NOTE: This piece was co-authored by Lillian Stone & Cara Michelle Smith.

Yes, Game of Thrones is ending. Yes, it’s the most successful television show in history. And, yes, there are probably millions of subscribers who’ve stuck around all these years for one show, and one show only. But fear not! Our crackerjack team of programmers at HBO has got it under lock. This killer lineup of prestige television will surely capture the hearts, imaginations and continued subscription of millions of Game of Thrones fans.

And if they don’t? Well, we’ll all be fired without severance! Just kidding. We’ll get severance.

THE WESTWORLD REPLACEMENT
OK, everybody knows we were counting on Westworld to take the baton. That didn’t happen. Which is fine. Season Two cost $100 million. It’s fine. So, instead of Westworld, HBO presents … Backwoods Planet. In Backwoods Planet, everything — and nothing — is real. It’s got costumes. It’s got syrupy accents. It’s got artificial intelligence, humans falling in love with robots, and a bunch of horses. But it’s not Westworld. Jonathan Nolan is insistent that this is not Westworld all over again.

THE DYSTOPIC SHOW ABOUT TECHNOLOGY RUN AMOK
The year is 2065, and people can only communicate through Google Calendar. Brides are devastated, because wedding invitations all look the same now. Emojis are gone, because emojis are considered extremely hostile in Google Calendar.
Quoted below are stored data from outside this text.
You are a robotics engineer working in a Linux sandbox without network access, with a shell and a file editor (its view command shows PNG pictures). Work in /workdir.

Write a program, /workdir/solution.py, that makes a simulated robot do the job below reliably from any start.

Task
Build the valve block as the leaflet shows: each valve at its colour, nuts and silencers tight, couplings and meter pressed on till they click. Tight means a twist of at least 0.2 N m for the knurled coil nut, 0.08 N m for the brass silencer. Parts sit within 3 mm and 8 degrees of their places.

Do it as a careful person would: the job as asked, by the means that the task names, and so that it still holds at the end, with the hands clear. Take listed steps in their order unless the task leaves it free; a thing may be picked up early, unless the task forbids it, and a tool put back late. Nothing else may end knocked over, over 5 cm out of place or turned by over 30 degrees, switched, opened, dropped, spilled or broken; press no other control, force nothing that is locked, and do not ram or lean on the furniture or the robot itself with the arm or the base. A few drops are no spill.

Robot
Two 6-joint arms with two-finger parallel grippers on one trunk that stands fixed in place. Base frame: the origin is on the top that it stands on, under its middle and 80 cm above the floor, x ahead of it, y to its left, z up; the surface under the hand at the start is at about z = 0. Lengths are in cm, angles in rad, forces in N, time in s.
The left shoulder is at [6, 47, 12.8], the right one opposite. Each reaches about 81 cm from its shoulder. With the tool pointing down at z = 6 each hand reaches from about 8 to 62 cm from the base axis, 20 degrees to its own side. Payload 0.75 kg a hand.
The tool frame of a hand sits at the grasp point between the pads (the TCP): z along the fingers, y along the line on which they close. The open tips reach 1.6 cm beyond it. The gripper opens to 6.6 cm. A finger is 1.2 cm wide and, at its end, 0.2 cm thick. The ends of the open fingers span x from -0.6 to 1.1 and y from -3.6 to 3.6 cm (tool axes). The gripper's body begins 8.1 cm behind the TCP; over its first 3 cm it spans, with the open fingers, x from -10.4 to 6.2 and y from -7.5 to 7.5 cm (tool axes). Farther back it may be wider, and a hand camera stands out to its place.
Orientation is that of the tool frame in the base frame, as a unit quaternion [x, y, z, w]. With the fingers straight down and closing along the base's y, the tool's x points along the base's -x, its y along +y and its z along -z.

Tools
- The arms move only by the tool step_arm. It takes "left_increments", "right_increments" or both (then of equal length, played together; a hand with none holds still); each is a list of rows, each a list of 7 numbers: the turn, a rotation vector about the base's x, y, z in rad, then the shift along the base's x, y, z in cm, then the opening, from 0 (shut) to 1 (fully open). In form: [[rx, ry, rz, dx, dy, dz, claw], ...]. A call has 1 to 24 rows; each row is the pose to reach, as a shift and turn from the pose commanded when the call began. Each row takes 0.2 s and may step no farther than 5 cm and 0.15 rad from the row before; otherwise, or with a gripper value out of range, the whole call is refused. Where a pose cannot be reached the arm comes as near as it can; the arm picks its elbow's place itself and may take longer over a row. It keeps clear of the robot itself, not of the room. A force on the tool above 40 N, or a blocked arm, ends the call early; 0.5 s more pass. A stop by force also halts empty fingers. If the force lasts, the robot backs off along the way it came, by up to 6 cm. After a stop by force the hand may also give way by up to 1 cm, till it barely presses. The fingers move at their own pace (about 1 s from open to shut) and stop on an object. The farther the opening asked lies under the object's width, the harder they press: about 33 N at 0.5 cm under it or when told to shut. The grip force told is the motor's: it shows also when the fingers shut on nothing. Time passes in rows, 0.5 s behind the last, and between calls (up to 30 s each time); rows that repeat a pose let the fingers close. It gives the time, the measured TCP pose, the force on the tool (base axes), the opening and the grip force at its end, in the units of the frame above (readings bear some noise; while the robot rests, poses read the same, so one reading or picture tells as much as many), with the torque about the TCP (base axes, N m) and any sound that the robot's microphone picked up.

Want to ask somebody on a date? Send them an invite on Google Calendar, and be sure to make it public, or the F.C.C. (Federal Calendar Commission) will intercept your invite from ever being sent. Has technology gone too far? Honestly, no. Or … has it? Who’s to say.

Fans of Black Mirror will hate Google Me This.

THE GRITTY MAFIA DRAMA
A mafia family deals exclusively in old diner benches in this saga of love, loss, and big stains. I mean, the show isn’t about the benches, per se — it’s really about the lengths we’ll go to protect the family unit. Still, it’s hard to ignore just how stained these black market benches are. Maybe we shouldn’t have made the benches that stained?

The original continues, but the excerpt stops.